Aug 04, 2010 - Sanchita Sen |

Bengaluru

For 24 long years, Badri Alam could not bear to see people staring at his face. But last week, his despair came to an end after a marathon 12-hour facial reconstruction surgery finally re-formed a face that had been disfigured by a rare disorder.
Alam had been hit by Parry-Romberg Syndrome, also called “progressive hemifacial atrophy”, a rare disorder that affects one in a hundred thousand people, at the age of seven. It’s an incurable disorder that causes the ageing or deterioration of one half of the face while the other half remains normal.

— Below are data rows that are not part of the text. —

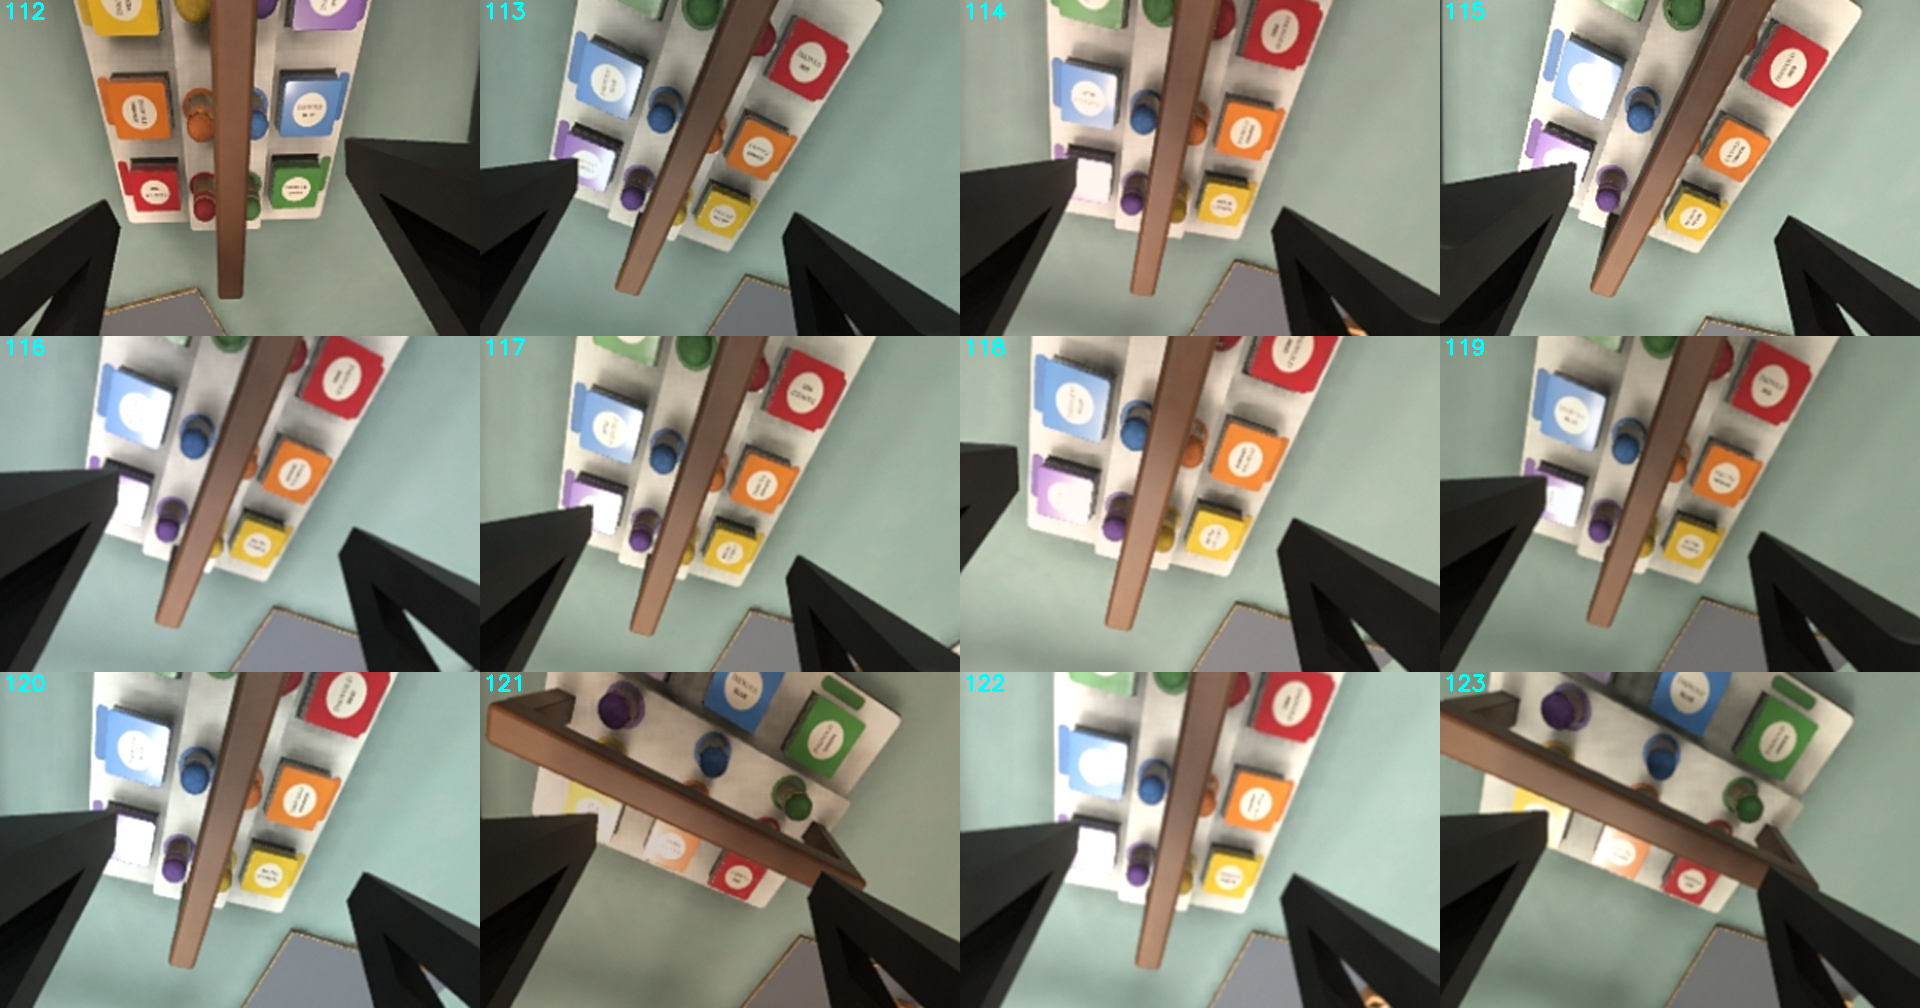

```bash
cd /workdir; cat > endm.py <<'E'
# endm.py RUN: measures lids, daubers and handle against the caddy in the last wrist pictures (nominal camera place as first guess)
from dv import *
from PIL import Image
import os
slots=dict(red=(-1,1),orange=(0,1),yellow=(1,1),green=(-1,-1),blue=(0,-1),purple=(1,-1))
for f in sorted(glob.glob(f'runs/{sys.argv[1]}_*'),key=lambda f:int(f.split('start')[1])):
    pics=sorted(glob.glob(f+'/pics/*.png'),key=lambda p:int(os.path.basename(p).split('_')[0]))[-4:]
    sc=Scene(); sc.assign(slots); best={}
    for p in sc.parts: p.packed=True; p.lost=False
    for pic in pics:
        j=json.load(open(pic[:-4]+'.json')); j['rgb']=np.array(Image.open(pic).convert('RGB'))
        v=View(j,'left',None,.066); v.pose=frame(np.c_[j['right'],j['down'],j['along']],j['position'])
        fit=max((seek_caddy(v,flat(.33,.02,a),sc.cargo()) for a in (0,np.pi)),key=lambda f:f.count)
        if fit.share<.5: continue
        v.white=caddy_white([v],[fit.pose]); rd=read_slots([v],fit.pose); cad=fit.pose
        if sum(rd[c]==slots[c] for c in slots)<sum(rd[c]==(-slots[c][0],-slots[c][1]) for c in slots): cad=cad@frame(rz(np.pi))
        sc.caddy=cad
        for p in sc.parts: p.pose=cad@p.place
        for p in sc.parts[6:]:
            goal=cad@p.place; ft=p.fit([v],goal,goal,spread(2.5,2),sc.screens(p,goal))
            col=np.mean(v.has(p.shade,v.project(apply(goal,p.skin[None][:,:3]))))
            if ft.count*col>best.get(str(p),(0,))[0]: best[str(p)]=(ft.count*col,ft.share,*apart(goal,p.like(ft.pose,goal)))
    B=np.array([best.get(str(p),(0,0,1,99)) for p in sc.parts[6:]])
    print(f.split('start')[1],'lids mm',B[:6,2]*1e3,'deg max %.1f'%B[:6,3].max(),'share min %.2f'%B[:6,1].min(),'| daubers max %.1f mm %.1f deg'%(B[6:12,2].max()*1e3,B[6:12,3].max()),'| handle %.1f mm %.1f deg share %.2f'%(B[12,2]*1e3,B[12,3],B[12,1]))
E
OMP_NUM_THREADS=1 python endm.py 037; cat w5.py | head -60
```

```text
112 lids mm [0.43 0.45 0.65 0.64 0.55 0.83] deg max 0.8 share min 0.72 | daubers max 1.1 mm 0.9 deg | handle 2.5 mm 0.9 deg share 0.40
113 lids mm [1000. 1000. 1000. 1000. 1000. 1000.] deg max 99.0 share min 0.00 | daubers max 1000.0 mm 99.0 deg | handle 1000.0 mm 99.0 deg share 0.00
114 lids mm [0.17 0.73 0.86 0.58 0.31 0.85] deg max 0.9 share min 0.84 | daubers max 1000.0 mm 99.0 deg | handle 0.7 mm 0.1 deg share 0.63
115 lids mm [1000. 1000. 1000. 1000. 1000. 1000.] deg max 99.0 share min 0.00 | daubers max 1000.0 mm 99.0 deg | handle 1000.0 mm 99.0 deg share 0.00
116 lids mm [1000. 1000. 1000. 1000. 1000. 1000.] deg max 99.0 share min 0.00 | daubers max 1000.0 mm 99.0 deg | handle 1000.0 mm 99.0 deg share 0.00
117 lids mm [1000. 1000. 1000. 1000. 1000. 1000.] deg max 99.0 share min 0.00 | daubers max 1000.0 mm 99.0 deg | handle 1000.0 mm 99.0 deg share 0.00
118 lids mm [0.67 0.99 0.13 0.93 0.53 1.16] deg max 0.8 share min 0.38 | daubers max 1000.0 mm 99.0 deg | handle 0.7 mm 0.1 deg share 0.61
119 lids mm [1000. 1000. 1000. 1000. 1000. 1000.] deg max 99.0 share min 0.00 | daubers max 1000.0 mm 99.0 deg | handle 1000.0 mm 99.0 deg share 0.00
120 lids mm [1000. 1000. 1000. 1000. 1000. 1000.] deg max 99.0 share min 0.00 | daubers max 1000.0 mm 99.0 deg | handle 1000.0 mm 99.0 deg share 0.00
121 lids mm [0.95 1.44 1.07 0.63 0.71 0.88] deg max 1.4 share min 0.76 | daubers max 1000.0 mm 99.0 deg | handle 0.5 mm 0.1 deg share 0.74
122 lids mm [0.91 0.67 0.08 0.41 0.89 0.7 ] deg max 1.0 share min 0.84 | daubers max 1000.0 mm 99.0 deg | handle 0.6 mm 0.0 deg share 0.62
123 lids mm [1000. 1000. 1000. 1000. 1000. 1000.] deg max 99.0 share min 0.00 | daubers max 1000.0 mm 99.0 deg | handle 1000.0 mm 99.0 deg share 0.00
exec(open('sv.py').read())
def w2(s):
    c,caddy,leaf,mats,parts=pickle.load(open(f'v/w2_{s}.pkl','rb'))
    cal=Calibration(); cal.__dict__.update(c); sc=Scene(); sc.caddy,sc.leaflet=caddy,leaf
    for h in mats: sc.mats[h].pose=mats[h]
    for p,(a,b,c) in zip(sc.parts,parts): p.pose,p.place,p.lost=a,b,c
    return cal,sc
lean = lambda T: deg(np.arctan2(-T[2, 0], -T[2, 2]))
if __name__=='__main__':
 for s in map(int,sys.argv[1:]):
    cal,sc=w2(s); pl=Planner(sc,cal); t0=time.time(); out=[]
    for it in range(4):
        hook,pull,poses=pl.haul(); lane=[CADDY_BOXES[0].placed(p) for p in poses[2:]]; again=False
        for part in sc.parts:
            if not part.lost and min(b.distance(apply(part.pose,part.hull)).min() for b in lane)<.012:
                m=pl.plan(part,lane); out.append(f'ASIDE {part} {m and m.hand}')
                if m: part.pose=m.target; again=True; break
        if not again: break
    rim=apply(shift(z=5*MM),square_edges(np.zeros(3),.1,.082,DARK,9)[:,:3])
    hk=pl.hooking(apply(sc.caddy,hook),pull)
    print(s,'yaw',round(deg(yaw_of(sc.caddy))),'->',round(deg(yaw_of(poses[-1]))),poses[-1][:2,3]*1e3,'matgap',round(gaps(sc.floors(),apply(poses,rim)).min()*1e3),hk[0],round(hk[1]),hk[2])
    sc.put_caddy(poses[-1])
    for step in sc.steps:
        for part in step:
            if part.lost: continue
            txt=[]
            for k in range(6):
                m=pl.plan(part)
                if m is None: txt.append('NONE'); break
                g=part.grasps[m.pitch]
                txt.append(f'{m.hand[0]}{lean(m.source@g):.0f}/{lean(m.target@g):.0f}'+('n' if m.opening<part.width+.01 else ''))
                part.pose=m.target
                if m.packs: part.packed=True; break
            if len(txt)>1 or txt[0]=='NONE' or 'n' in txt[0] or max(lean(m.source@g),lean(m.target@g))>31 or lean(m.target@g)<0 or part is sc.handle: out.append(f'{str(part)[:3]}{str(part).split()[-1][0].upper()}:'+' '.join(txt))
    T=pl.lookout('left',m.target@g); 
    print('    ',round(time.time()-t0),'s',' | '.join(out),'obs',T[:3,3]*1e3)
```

Reconstructive surgery is the only option, and even that only after the degeneration stops progression naturally, says Prof. Paul C. Salins, medical director at the Mazumdar Shaw Cancer Institute and Narayana Hrudayalaya Multi-Specialty Hospital, who operated upon him.
“I feel so blessed suddenly. I am happy to be able to live and enjoy a normal life”, Alam, 31, told this newspaper, after Prof. Paul and his team managed to reconstruct his face using bones from the skull and hips, with only the normal half of the face as a reference to what he should look like post-surgery.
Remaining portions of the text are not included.